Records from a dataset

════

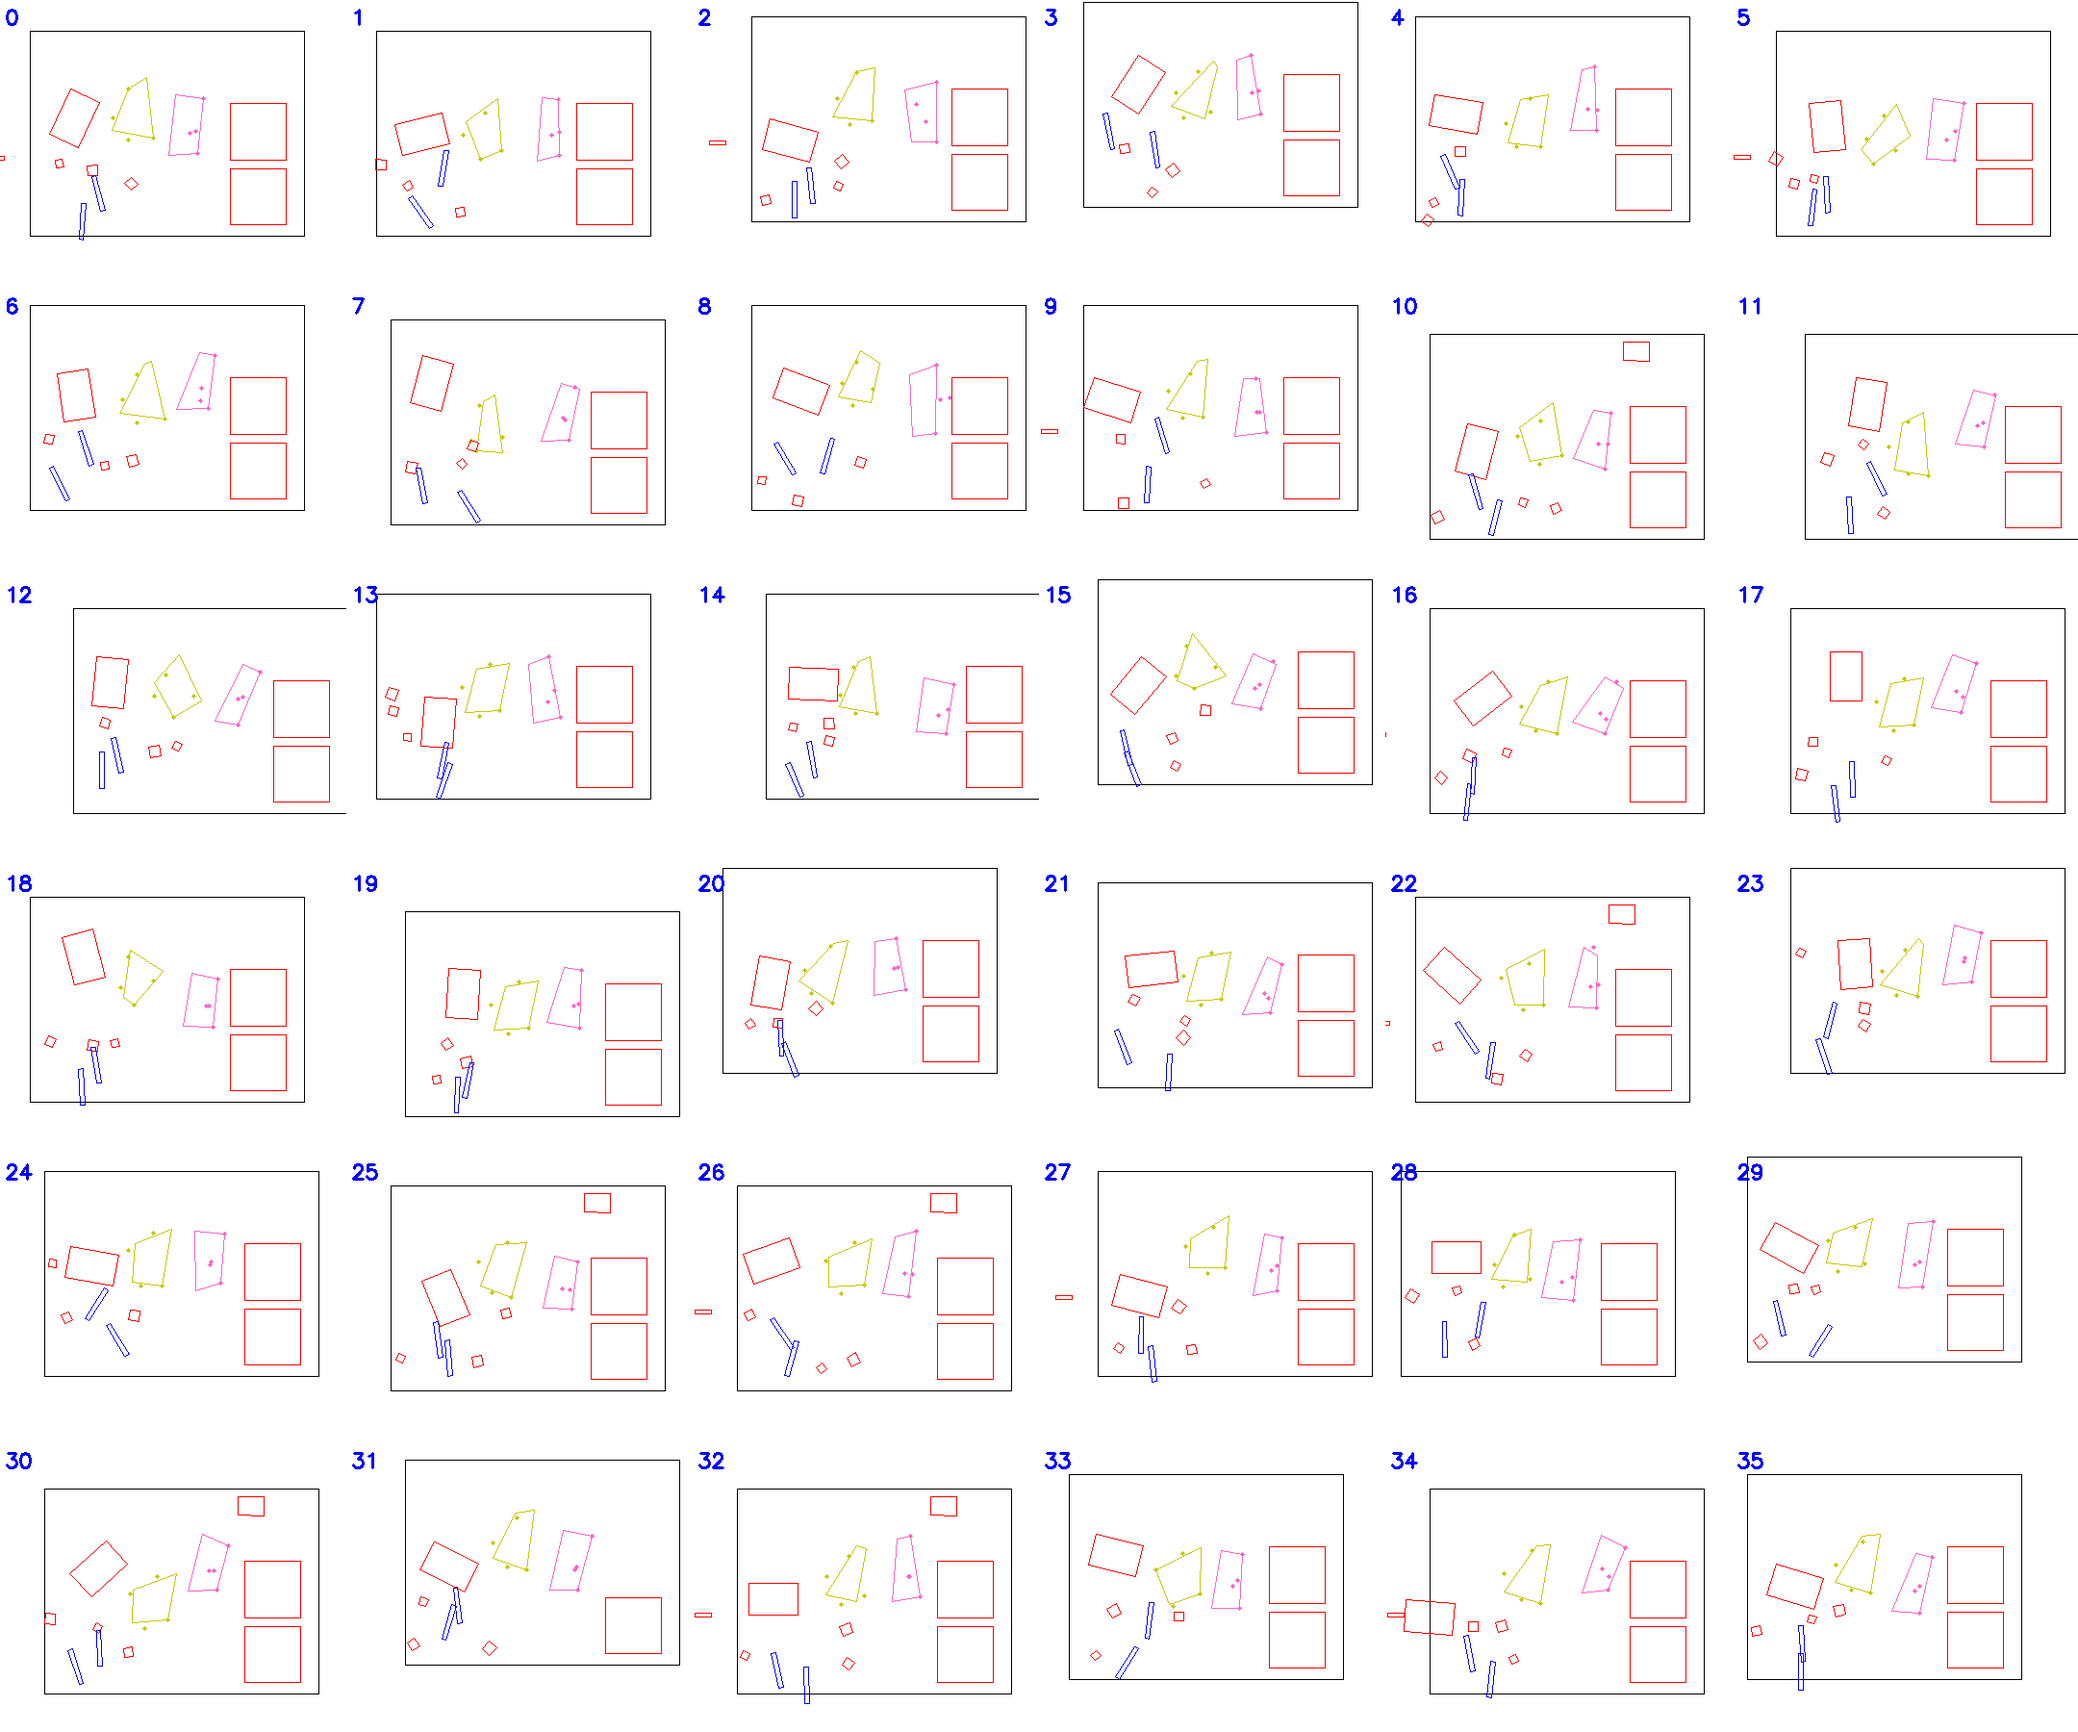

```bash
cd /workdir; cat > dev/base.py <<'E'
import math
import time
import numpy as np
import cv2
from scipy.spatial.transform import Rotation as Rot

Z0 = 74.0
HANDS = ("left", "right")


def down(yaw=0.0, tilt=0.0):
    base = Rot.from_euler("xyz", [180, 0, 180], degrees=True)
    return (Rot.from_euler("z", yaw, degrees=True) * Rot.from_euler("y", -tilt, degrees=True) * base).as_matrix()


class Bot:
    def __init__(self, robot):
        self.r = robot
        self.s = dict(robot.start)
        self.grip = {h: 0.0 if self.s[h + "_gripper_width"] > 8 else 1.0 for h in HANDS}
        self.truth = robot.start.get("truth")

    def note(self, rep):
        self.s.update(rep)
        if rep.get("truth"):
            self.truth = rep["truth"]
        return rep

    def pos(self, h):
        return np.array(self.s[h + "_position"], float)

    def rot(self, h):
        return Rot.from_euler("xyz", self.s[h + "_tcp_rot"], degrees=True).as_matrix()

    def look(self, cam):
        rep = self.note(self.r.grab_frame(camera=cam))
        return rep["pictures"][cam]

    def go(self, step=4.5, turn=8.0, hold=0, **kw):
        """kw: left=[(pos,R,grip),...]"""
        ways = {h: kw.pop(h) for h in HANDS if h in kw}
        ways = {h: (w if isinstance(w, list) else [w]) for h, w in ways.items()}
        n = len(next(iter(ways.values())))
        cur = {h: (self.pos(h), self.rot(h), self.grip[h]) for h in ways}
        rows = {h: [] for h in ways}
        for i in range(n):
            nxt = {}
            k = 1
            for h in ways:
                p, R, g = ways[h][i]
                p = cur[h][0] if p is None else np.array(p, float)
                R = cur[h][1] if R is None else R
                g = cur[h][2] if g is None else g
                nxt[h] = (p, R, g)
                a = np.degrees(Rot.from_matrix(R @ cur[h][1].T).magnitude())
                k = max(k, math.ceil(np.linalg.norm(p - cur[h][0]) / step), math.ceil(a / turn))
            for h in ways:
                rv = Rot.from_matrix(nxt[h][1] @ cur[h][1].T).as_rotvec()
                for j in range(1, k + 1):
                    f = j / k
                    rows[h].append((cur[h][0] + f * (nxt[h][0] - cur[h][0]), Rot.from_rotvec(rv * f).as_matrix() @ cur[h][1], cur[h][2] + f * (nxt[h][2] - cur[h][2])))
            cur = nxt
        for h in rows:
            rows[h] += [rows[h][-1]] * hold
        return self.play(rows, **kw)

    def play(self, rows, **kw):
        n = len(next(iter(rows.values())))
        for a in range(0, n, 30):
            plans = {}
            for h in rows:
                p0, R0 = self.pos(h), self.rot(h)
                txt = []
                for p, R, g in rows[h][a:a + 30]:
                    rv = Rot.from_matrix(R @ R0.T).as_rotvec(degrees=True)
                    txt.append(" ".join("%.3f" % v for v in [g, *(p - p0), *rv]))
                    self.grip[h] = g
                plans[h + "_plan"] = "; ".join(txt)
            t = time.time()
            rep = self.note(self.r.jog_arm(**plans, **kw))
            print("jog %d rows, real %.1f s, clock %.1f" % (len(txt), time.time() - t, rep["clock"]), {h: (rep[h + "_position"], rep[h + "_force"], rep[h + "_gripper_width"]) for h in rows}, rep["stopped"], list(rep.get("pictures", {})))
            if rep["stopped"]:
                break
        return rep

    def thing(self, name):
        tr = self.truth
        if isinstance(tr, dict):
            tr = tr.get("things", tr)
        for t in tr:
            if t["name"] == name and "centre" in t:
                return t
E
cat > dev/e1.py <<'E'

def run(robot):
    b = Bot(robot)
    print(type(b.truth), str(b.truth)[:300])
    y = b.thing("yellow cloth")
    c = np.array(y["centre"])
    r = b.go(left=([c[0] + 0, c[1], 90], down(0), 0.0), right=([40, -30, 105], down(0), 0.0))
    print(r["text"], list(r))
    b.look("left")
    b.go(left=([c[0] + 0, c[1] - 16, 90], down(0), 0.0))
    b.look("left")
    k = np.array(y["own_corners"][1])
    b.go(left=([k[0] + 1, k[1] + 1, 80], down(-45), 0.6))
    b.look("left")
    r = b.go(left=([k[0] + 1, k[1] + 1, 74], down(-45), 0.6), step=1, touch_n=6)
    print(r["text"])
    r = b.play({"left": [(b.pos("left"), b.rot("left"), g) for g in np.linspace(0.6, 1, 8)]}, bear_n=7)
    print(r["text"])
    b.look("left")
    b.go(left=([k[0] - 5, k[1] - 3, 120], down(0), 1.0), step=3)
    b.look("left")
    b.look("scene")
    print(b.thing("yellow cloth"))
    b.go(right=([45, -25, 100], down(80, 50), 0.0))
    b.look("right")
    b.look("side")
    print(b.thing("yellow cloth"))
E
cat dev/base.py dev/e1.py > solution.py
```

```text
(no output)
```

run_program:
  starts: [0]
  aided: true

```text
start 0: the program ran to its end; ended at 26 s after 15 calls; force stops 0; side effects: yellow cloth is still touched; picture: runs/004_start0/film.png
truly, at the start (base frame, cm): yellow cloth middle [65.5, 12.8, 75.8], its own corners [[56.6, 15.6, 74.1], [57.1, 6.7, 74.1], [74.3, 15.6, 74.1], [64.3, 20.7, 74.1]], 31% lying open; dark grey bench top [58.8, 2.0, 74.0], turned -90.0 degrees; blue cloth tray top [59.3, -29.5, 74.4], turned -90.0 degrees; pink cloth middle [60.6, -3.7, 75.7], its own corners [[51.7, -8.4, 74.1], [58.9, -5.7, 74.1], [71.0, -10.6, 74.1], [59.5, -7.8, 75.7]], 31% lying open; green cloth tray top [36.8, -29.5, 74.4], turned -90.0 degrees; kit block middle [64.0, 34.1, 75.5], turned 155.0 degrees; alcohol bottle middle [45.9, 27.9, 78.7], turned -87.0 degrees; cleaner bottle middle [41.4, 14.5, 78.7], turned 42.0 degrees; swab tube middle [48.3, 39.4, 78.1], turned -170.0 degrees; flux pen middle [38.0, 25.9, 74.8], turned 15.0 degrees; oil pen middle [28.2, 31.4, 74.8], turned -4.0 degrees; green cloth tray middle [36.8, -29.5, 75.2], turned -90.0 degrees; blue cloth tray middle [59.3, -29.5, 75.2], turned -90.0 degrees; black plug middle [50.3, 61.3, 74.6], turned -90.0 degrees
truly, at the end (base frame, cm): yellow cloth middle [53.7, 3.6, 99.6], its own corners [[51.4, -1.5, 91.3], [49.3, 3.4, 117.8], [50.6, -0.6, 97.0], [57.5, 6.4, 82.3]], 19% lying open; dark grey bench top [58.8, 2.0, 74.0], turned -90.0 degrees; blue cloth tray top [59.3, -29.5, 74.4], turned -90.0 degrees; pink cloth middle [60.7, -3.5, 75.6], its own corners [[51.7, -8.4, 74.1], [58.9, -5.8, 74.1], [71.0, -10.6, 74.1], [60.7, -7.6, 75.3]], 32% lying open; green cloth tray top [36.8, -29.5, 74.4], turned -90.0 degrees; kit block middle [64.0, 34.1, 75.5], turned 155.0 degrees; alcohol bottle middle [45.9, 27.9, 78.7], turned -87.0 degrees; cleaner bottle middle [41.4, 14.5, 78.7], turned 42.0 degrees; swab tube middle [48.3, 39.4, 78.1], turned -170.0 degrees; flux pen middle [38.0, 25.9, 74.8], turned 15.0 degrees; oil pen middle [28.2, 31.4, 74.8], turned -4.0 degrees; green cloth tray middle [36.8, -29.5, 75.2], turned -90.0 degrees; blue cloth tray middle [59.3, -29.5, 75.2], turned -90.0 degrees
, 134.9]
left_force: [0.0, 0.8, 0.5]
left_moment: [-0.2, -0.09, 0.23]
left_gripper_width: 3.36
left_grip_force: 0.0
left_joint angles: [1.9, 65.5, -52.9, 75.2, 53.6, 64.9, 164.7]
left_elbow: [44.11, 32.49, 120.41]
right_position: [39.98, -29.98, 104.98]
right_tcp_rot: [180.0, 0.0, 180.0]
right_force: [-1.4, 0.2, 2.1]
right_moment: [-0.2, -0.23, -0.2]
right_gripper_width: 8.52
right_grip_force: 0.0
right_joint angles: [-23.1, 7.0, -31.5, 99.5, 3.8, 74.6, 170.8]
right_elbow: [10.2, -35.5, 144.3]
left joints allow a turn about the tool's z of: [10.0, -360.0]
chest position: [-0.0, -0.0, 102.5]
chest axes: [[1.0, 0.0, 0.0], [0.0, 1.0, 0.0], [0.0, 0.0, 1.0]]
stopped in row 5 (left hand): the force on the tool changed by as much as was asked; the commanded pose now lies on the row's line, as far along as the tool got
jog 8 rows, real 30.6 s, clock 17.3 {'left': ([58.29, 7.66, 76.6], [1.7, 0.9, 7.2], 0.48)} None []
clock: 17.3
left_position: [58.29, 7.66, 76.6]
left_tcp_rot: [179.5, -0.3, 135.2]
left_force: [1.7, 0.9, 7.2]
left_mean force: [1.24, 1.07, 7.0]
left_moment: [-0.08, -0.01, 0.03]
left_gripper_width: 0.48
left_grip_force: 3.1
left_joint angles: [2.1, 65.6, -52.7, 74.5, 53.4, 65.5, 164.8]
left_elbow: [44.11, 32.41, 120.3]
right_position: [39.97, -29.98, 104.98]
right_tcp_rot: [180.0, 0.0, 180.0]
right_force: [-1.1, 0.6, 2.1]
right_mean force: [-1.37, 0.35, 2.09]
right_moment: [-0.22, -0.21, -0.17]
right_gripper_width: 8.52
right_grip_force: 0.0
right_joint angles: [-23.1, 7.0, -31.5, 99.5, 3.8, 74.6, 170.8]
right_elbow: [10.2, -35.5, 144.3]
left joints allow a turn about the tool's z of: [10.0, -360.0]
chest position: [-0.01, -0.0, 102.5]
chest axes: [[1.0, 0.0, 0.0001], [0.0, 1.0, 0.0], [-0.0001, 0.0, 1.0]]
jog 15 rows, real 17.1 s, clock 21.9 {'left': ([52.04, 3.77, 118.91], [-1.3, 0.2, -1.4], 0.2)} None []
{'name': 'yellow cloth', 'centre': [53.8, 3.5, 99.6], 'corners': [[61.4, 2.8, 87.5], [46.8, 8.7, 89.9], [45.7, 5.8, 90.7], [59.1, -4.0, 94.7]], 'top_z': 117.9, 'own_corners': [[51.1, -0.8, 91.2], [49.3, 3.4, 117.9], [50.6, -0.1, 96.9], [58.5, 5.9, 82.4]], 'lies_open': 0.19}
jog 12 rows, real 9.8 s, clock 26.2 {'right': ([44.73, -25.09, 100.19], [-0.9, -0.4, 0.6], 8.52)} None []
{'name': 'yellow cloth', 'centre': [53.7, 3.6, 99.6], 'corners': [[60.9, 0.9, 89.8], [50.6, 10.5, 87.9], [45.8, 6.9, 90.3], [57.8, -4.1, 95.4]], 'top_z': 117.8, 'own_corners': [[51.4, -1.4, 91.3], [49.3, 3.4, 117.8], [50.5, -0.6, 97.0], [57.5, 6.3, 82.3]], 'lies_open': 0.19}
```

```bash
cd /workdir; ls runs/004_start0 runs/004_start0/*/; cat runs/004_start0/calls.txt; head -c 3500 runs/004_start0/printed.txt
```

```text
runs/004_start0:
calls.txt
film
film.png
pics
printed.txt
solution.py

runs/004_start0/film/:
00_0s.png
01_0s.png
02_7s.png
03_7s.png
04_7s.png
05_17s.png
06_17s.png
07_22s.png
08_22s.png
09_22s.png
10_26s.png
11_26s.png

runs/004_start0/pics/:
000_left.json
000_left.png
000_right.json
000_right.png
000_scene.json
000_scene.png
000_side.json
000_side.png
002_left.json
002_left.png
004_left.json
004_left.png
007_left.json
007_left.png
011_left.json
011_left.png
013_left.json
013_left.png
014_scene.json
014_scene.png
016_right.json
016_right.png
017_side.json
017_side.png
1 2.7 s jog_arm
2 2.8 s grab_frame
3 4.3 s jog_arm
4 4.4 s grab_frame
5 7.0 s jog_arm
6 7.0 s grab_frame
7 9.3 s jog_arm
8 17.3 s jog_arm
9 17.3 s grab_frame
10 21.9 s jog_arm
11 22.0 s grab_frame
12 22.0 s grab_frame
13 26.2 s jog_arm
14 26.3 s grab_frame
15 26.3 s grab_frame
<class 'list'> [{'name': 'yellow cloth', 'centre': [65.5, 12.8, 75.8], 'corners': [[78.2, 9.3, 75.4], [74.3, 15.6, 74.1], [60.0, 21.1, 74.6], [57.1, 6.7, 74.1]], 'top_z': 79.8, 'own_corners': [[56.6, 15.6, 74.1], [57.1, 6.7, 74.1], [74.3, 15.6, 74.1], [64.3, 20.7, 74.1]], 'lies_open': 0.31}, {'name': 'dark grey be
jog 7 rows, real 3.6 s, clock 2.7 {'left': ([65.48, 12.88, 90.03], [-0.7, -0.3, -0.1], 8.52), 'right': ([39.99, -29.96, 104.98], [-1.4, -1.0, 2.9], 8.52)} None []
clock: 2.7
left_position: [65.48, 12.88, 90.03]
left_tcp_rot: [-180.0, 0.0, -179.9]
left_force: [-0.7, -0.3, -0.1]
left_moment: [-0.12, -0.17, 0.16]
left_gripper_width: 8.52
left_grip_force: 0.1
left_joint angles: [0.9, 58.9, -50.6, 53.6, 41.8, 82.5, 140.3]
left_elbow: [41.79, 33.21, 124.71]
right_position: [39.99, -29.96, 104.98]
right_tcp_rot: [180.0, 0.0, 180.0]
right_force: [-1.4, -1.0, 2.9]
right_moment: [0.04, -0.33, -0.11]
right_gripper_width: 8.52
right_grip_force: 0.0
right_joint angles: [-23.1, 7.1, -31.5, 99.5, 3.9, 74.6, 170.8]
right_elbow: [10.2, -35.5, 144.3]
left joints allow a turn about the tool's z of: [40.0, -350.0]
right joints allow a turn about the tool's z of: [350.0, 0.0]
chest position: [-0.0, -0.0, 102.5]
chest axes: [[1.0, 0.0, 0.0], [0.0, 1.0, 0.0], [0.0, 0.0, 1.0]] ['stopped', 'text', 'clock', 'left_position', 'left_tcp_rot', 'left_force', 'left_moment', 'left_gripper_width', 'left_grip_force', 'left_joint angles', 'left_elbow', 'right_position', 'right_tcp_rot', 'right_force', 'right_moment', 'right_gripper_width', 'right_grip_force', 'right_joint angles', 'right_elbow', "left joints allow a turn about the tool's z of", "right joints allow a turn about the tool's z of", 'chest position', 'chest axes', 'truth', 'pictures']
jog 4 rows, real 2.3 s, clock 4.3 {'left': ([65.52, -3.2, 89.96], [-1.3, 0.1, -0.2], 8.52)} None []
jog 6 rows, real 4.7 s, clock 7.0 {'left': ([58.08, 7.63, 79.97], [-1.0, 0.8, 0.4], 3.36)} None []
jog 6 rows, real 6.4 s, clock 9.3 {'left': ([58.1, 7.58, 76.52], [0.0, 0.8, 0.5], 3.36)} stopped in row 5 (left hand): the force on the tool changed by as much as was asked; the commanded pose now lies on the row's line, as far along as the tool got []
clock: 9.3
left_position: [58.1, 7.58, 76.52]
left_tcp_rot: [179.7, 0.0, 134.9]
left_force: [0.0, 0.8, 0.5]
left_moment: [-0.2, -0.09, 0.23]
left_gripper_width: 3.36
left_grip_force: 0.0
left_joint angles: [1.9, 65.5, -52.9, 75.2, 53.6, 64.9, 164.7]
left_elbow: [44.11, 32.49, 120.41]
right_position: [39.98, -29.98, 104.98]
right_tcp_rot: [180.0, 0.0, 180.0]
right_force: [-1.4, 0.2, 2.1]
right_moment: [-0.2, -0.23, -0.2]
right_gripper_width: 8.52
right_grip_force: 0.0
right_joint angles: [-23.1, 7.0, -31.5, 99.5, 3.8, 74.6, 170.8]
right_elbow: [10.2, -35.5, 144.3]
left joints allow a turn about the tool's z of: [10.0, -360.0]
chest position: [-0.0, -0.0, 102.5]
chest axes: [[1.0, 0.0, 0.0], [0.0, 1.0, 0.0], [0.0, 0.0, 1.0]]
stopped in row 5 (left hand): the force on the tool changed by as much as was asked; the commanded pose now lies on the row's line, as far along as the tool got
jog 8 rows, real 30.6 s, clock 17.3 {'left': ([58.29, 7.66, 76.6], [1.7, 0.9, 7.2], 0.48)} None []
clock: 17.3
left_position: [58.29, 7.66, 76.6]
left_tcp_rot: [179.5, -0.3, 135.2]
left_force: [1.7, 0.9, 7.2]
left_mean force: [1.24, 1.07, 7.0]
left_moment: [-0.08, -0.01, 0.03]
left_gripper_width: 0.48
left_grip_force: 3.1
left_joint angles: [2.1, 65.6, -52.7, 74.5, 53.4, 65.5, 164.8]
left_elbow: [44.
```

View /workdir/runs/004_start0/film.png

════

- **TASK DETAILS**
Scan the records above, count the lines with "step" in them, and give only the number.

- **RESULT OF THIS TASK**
4